La zona de noche viene precedida por una sala de estar familiar, en la que también se ha instalado una zona de trabajo y espacio para almacenaje. Desde esta family room parte un pasillo que da acceso al resto de la casa: un aseo de cortesía y tres dormitorios, todos ellos disfrutan de baño en suite y luz natural, y uno de ellos también está equipado con un generoso vestidor.

Cómo conseguir una decoración de estilo señorial modernizado

Para decidir cómo sería el estilo de la decoración de la vivienda, el interiorista Gonzalo García decidió mirar al pasado, más concretamente a la época en la que se levantó el edificio que acoge este piso, en torno al año 1900. El objetivo que tanto el interiorista como los propietarios perseguían con este proyecto era recuperar el aire señorial propio de las viviendas del barrio de Justicia de esa época, pero modernizándolo, reinterpretando los códigos clásicos desde una perspectiva más actual.

Para conseguir ese equilibrio perfecto entre el pasado y el presente, la selección de materiales fue clave. Gonzalo apostó por materiales nobles, como la piedra natural, la madera y el mármol, que podemos ver presentes en suelos, detalles constructivos y mobiliario. También restauró "elementos originales que habían sobrevivido a las reformas anteriores, como las puertas de paso o la chimenea de mármol negro marquina del salón", señala, e incorporó molduras, cornisas y rosetones en paredes y techos que recuerdan a la arquitectura clásica madrileña, aunque todo reinterpretado con un diseño más depurado.

un piso centenario reformado con estilo clasico moderno en el barrio de justicia de madrid
JUAN CARLOS DE MARCOS

Como casi todas las reformas, esta también tuvo una sorpresa. En este caso, agridulce. Al levantar la moqueta gris que cubría el suelo de la antigua oficina, apareció el que acabaría siendo la auténtica joya del proyecto: el suelo original de pino de melis. Este feliz hallazgo supuso también uno de los mayores retos técnicos de la obra, ya que decidieron reutilizarlo: desmontaron cuidadosamente toda la madera, restauraron pieza a pieza y la colocaron de nuevo, esta vez en formato de espiga, aportando calidez, textura y una fuerte conexión con la historia del inmueble.

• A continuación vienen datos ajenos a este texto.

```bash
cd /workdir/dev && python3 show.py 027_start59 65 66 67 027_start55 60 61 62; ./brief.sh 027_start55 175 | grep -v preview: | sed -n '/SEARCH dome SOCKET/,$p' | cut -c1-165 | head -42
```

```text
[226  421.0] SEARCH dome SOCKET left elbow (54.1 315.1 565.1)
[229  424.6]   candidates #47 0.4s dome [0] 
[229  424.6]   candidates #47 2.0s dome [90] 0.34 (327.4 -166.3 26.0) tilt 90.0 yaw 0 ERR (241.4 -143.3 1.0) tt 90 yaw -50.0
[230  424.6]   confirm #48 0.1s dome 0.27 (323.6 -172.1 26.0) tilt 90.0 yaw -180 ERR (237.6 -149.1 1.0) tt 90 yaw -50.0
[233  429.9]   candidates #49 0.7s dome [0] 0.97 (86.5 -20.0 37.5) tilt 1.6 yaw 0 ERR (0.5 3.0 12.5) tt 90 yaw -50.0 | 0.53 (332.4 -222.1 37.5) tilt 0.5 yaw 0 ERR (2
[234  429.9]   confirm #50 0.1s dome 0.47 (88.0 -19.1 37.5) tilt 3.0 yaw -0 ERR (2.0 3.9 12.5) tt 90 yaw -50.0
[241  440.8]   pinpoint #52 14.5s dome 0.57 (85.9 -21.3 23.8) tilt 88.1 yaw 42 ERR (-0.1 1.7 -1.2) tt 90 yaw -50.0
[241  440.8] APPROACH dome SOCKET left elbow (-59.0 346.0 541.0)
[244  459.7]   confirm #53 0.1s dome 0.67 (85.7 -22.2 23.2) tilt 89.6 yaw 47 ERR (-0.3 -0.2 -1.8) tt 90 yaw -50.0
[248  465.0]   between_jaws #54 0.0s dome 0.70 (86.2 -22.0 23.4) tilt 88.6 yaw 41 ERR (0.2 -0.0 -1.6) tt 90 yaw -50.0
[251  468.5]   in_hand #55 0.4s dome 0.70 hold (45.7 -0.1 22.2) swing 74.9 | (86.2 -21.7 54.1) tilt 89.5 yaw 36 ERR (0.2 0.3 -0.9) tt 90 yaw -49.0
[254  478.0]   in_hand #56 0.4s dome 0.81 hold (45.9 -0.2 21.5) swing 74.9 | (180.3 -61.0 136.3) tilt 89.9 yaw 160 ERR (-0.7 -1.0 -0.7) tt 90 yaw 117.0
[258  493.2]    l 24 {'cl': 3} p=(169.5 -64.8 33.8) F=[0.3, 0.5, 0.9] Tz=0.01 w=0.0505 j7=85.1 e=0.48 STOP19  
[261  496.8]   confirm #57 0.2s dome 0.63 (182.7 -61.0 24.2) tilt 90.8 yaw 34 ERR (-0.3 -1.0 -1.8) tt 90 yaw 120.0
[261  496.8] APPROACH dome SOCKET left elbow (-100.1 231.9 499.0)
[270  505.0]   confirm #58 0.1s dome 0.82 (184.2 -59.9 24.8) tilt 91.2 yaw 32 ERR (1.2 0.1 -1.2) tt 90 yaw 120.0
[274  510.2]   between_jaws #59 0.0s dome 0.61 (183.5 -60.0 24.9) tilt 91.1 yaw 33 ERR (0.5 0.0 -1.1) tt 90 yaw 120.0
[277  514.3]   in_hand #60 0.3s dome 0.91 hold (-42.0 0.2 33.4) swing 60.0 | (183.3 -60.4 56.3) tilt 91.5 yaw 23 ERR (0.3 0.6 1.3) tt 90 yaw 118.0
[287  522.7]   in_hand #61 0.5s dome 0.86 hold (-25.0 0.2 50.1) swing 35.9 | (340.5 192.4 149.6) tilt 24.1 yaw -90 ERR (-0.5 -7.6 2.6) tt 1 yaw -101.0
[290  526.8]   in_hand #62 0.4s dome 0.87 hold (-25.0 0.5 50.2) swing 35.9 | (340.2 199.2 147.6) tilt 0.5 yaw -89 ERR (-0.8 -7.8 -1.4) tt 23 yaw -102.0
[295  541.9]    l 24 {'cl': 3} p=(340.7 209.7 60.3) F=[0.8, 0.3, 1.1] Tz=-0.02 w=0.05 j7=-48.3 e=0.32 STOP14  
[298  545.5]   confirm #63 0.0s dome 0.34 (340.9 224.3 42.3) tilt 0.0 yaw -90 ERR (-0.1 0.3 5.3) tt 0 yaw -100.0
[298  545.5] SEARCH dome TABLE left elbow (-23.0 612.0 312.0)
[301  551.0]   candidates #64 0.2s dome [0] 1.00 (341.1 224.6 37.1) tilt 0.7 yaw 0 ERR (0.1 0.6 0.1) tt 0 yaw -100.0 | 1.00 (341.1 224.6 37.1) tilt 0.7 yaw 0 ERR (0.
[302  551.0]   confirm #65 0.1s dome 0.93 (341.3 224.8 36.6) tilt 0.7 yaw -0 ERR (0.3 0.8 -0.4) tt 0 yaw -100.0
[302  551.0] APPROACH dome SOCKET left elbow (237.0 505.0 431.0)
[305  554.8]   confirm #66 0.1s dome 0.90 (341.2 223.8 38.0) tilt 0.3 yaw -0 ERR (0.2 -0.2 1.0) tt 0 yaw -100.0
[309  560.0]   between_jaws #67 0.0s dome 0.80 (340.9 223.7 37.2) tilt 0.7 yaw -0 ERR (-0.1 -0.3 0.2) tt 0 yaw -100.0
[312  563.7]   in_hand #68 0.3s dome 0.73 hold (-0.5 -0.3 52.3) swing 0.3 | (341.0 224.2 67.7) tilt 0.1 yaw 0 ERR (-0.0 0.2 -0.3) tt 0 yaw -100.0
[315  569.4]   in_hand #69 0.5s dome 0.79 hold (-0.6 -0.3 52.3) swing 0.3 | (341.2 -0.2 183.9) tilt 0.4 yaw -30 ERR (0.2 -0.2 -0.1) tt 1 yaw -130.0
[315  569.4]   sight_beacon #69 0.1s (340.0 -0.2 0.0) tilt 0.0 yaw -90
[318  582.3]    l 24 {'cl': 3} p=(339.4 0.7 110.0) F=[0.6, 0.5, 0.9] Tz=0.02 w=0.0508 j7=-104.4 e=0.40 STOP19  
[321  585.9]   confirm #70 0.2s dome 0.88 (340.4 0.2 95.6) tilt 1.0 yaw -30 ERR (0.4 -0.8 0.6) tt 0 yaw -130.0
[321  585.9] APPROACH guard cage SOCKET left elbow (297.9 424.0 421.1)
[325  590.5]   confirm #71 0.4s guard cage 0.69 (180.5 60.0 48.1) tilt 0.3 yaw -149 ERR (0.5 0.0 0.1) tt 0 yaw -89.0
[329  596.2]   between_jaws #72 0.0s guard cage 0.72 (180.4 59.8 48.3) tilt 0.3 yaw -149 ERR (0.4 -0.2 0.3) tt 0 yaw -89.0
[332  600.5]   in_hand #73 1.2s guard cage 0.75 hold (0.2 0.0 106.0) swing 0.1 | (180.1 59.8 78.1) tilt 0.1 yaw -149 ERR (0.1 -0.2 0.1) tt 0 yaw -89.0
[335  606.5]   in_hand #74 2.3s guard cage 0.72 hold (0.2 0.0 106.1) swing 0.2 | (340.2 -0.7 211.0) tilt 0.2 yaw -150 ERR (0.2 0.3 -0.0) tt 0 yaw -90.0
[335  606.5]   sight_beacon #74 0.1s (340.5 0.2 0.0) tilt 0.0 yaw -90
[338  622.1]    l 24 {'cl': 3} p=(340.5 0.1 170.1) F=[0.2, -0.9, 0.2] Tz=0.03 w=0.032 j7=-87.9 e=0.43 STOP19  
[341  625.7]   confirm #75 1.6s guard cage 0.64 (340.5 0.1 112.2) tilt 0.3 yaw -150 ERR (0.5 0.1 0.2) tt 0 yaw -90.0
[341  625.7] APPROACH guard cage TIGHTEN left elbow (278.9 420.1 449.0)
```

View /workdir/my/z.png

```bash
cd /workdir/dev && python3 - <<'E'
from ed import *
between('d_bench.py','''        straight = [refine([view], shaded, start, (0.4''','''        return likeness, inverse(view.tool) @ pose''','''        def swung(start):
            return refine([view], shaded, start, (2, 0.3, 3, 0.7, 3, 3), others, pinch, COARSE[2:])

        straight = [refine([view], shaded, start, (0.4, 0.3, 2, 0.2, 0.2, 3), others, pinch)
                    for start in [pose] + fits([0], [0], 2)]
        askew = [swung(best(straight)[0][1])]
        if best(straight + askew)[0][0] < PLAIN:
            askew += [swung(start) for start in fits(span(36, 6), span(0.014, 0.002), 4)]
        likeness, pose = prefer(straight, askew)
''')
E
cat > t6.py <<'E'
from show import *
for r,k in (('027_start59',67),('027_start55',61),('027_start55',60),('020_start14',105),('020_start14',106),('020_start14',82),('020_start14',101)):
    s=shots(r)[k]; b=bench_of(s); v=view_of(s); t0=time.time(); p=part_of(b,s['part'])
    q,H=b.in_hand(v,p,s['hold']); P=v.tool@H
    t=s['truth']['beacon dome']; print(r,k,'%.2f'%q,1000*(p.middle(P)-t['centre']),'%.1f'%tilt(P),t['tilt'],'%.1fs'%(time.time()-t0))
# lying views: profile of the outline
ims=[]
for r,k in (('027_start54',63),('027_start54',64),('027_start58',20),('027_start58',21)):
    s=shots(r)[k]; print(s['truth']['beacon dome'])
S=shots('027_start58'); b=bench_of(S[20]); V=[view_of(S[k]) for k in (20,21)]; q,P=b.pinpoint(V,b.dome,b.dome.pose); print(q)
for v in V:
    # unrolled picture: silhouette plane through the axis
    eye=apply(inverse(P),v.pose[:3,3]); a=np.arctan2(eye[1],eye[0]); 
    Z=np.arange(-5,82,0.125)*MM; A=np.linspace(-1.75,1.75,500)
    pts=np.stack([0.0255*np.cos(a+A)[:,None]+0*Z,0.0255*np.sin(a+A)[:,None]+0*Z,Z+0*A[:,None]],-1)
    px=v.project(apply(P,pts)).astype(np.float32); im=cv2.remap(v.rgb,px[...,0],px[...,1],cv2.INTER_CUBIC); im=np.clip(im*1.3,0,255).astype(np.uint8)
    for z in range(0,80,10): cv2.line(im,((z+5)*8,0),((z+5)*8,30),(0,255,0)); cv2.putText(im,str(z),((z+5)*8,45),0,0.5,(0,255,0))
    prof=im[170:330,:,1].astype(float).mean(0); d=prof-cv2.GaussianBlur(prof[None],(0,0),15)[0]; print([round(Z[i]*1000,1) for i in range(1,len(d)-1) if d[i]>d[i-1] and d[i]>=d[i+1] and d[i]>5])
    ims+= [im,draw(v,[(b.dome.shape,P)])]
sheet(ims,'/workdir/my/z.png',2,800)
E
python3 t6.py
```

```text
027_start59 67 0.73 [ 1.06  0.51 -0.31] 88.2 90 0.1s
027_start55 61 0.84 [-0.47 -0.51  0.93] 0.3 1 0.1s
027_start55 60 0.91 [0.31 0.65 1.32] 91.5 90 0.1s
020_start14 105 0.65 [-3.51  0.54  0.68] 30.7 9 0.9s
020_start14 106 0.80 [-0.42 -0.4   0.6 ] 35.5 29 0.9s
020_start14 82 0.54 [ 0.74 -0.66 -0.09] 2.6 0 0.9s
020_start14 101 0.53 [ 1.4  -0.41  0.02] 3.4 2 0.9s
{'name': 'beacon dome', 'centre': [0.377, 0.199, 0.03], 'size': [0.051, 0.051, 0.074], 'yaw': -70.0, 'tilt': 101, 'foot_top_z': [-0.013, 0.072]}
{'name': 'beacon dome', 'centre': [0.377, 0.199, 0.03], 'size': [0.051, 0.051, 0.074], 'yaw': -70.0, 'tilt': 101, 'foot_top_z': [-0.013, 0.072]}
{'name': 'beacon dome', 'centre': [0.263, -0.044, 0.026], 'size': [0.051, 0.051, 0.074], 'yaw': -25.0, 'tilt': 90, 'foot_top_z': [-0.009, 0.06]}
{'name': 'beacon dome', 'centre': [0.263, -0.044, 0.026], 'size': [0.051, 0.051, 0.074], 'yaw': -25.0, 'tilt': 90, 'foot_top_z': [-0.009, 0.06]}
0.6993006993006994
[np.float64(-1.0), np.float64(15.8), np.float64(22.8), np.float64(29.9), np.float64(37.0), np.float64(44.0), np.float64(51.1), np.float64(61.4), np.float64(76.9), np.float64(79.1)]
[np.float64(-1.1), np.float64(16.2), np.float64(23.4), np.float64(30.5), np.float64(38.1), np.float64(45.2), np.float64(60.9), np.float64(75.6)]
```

Entramos en este piso en el barrio de Justicia, Madrid
un piso centenario reformado con estilo clasico moderno en el barrio de justicia de madrid

Cuando la forma de "la caja" estuvo definida, llegó el momento de vestir los espacios. Para ello, el interiorista optó por una cuidada selección de mobiliario que combina discretas piezas de diseño nórdico y de estilo actual con algunos elementos seleccionados en anticuarios, dando como resultado un espacio de estilo clásico moderno. Como toque final, Gonzalo colocó en las paredes obras fotográficas.

El resultado es una casa que ha conseguido recuperar el esplendor que tuvo hace más de cien años. Con elementos de estilo clásico, algunos originales y restaurados y otros de hoy en día, que dialogan a la perfección. Con una distribución más cómoda, que aprovecha al máximo la luz natural y facilita el día a día de los que aquí viven. Con un presente que homenajea al pasado y que no deja adivinar la época gris y anodina por la que un día pasó esta vivienda.